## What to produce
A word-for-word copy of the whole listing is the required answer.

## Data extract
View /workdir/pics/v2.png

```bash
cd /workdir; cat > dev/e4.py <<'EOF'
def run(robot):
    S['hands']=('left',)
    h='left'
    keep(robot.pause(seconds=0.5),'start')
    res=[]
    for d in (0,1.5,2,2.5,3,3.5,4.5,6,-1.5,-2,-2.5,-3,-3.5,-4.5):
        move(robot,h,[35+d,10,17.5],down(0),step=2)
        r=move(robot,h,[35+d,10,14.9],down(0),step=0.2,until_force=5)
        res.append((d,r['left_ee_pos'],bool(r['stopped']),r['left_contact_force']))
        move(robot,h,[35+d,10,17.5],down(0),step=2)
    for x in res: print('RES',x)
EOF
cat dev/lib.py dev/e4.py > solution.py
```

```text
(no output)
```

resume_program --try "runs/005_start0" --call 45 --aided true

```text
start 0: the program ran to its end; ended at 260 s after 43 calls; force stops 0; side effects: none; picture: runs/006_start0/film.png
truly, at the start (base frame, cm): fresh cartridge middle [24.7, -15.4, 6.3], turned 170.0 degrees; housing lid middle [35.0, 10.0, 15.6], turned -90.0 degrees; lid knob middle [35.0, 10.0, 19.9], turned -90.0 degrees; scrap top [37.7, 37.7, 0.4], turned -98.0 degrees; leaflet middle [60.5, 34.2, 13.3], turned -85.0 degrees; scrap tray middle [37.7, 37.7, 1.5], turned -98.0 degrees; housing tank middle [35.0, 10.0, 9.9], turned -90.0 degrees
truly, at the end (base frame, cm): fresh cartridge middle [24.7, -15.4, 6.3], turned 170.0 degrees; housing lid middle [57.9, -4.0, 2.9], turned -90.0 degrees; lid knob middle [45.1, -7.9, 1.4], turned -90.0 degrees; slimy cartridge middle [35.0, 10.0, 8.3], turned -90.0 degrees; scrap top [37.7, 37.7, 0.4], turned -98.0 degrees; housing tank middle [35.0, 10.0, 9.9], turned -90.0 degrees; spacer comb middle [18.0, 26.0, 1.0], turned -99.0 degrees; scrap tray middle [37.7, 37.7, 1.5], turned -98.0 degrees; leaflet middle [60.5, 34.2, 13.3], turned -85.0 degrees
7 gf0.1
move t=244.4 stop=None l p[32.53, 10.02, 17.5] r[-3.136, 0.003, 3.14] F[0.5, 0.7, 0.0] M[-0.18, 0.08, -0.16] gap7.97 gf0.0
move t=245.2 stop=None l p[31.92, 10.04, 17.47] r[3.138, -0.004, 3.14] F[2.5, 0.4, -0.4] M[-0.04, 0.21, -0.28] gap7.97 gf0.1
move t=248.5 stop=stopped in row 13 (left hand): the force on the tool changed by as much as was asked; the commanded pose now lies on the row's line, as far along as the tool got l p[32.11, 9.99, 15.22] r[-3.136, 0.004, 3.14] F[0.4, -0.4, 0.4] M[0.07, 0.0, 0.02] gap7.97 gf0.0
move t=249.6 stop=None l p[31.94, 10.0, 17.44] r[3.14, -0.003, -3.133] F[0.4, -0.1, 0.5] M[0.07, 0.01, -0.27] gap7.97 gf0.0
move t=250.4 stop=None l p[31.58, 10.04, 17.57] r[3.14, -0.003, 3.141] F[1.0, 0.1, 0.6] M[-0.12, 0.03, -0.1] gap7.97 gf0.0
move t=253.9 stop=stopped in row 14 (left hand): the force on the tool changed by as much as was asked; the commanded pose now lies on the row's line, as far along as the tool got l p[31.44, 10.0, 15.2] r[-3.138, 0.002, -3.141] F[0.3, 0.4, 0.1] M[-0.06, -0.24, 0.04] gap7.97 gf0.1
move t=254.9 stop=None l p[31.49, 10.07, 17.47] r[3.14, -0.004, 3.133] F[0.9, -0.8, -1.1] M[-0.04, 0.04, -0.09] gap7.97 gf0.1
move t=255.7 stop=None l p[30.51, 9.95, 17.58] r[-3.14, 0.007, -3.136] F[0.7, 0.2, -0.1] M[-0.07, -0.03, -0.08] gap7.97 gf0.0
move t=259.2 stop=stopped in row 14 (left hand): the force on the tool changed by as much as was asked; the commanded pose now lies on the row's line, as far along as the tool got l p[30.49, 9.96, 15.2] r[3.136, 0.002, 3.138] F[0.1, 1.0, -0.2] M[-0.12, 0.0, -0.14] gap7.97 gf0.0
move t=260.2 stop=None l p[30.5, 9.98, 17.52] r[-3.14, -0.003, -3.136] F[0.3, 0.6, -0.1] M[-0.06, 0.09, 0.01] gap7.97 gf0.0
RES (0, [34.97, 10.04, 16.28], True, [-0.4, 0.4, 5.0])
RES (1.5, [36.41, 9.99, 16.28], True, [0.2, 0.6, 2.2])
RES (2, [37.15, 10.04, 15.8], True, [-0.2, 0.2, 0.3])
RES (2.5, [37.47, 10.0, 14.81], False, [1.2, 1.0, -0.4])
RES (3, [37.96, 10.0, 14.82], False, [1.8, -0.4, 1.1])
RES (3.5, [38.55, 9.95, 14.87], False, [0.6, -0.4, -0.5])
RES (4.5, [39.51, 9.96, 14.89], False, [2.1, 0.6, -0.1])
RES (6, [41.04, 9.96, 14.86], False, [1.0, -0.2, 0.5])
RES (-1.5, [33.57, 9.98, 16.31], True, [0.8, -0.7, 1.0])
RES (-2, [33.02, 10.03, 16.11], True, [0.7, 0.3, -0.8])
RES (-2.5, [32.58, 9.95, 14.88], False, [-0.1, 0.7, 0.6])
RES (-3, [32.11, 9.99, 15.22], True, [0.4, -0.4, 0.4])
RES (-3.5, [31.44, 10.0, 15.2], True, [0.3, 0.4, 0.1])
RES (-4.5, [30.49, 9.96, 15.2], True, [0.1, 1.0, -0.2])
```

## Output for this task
View /workdir/pics/v2.png

```bash
cd /workdir; cat > dev/e4.py <<'EOF'
def run(robot):
    S['hands']=('left',)
    h='left'
    keep(robot.pause(seconds=0.5),'start')
    res=[]
    for d in (0,1.5,2,2.5,3,3.5,4.5,6,-1.5,-2,-2.5,-3,-3.5,-4.5):
        move(robot,h,[35+d,10,17.5],down(0),step=2)
        r=move(robot,h,[35+d,10,14.9],down(0),step=0.2,until_force=5)
        res.append((d,r['left_ee_pos'],bool(r['stopped']),r['left_contact_force']))
        move(robot,h,[35+d,10,17.5],down(0),step=2)
    for x in res: print('RES',x)
EOF
cat dev/lib.py dev/e4.py > solution.py
```

```text
(no output)
```

resume_program --try "runs/005_start0" --call 45 --aided true

```text
start 0: the program ran to its end; ended at 260 s after 43 calls; force stops 0; side effects: none; picture: runs/006_start0/film.png
truly, at the start (base frame, cm): fresh cartridge middle [24.7, -15.4, 6.3], turned 170.0 degrees; housing lid middle [35.0, 10.0, 15.6], turned -90.0 degrees; lid knob middle [35.0, 10.0, 19.9], turned -90.0 degrees; scrap top [37.7, 37.7, 0.4], turned -98.0 degrees; leaflet middle [60.5, 34.2, 13.3], turned -85.0 degrees; scrap tray middle [37.7, 37.7, 1.5], turned -98.0 degrees; housing tank middle [35.0, 10.0, 9.9], turned -90.0 degrees
truly, at the end (base frame, cm): fresh cartridge middle [24.7, -15.4, 6.3], turned 170.0 degrees; housing lid middle [57.9, -4.0, 2.9], turned -90.0 degrees; lid knob middle [45.1, -7.9, 1.4], turned -90.0 degrees; slimy cartridge middle [35.0, 10.0, 8.3], turned -90.0 degrees; scrap top [37.7, 37.7, 0.4], turned -98.0 degrees; housing tank middle [35.0, 10.0, 9.9], turned -90.0 degrees; spacer comb middle [18.0, 26.0, 1.0], turned -99.0 degrees; scrap tray middle [37.7, 37.7, 1.5], turned -98.0 degrees; leaflet middle [60.5, 34.2, 13.3], turned -85.0 degrees
7 gf0.1
move t=244.4 stop=None l p[32.53, 10.02, 17.5] r[-3.136, 0.003, 3.14] F[0.5, 0.7, 0.0] M[-0.18, 0.08, -0.16] gap7.97 gf0.0
move t=245.2 stop=None l p[31.92, 10.04, 17.47] r[3.138, -0.004, 3.14] F[2.5, 0.4, -0.4] M[-0.04, 0.21, -0.28] gap7.97 gf0.1
move t=248.5 stop=stopped in row 13 (left hand): the force on the tool changed by as much as was asked; the commanded pose now lies on the row's line, as far along as the tool got l p[32.11, 9.99, 15.22] r[-3.136, 0.004, 3.14] F[0.4, -0.4, 0.4] M[0.07, 0.0, 0.02] gap7.97 gf0.0
move t=249.6 stop=None l p[31.94, 10.0, 17.44] r[3.14, -0.003, -3.133] F[0.4, -0.1, 0.5] M[0.07, 0.01, -0.27] gap7.97 gf0.0
move t=250.4 stop=None l p[31.58, 10.04, 17.57] r[3.14, -0.003, 3.141] F[1.0, 0.1, 0.6] M[-0.12, 0.03, -0.1] gap7.97 gf0.0
move t=253.9 stop=stopped in row 14 (left hand): the force on the tool changed by as much as was asked; the commanded pose now lies on the row's line, as far along as the tool got l p[31.44, 10.0, 15.2] r[-3.138, 0.002, -3.141] F[0.3, 0.4, 0.1] M[-0.06, -0.24, 0.04] gap7.97 gf0.1
move t=254.9 stop=None l p[31.49, 10.07, 17.47] r[3.14, -0.004, 3.133] F[0.9, -0.8, -1.1] M[-0.04, 0.04, -0.09] gap7.97 gf0.1
move t=255.7 stop=None l p[30.51, 9.95, 17.58] r[-3.14, 0.007, -3.136] F[0.7, 0.2, -0.1] M[-0.07, -0.03, -0.08] gap7.97 gf0.0
move t=259.2 stop=stopped in row 14 (left hand): the force on the tool changed by as much as was asked; the commanded pose now lies on the row's line, as far along as the tool got l p[30.49, 9.96, 15.2] r[3.136, 0.002, 3.138] F[0.1, 1.0, -0.2] M[-0.12, 0.0, -0.14] gap7.97 gf0.0
move t=260.2 stop=None l p[30.5, 9.98, 17.52] r[-3.14, -0.003, -3.136] F[0.3, 0.6, -0.1] M[-0.06, 0.09, 0.01] gap7.97 gf0.0
RES (0, [34.97, 10.04, 16.28], True, [-0.4, 0.4, 5.0])
RES (1.5, [36.41, 9.99, 16.28], True, [0.2, 0.6, 2.2])
RES (2, [37.15, 10.04, 15.8], True, [-0.2, 0.2, 0.3])
RES (2.5, [37.47, 10.0, 14.81], False, [1.2, 1.0, -0.4])
RES (3, [37.96, 10.0, 14.82], False, [1.8, -0.4, 1.1])
RES (3.5, [38.55, 9.95, 14.87], False, [0.6, -0.4, -0.5])
RES (4.5, [39.51, 9.96, 14.89], False, [2.1, 0.6, -0.1])
RES (6, [41.04, 9.96, 14.86], False, [1.0, -0.2, 0.5])
RES (-1.5, [33.57, 9.98, 16.31], True, [0.8, -0.7, 1.0])
RES (-2, [33.02, 10.03, 16.11], True, [0.7, 0.3, -0.8])
RES (-2.5, [32.58, 9.95, 14.88], False, [-0.1, 0.7, 0.6])
RES (-3, [32.11, 9.99, 15.22], True, [0.4, -0.4, 0.4])
RES (-3.5, [31.44, 10.0, 15.2], True, [0.3, 0.4, 0.1])
RES (-4.5, [30.49, 9.96, 15.2], True, [0.1, 1.0, -0.2])
```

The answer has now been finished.